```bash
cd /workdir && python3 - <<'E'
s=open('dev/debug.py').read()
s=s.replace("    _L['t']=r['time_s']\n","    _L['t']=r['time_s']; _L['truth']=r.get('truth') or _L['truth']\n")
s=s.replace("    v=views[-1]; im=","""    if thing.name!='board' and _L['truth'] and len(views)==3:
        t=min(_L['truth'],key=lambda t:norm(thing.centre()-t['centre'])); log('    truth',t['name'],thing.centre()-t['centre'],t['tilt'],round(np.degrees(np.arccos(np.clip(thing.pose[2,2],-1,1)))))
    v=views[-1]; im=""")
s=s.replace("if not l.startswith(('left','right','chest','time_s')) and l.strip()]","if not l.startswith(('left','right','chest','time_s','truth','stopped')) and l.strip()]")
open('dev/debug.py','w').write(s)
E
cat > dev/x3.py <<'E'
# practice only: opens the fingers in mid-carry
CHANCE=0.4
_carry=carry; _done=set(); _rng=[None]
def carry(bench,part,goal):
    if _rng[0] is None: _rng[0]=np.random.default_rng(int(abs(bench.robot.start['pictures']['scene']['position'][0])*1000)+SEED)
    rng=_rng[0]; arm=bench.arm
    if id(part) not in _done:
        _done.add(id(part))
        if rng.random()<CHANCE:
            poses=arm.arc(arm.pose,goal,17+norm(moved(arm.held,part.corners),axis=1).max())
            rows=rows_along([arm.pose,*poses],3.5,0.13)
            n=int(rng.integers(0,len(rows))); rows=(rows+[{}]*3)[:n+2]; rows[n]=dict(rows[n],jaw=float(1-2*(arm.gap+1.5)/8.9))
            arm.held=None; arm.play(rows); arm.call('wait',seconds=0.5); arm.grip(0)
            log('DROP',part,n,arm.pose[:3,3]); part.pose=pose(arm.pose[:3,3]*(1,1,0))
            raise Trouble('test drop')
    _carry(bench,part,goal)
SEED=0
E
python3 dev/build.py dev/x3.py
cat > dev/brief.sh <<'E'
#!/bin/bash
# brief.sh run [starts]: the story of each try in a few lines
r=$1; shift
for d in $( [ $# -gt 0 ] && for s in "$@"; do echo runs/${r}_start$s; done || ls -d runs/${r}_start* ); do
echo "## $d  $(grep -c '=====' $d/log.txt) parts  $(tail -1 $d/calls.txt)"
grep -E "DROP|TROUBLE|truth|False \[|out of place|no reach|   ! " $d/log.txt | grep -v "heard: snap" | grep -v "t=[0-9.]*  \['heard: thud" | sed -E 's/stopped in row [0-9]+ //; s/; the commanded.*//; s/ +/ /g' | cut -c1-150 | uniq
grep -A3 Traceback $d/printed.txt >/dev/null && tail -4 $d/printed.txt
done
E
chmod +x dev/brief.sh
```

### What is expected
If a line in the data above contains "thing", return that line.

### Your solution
s=s.replace("    v=views[-1]; im=","""    if thing.name!='board' and _L['truth'] and len(views)==3:
        t=min(_L['truth'],key=lambda t:norm(thing.centre()-t['centre'])); log('    truth',t['name'],thing.centre()-t['centre'],t['tilt'],round(np.degrees(np.arccos(np.clip(thing.pose[2,2],-1,1)))))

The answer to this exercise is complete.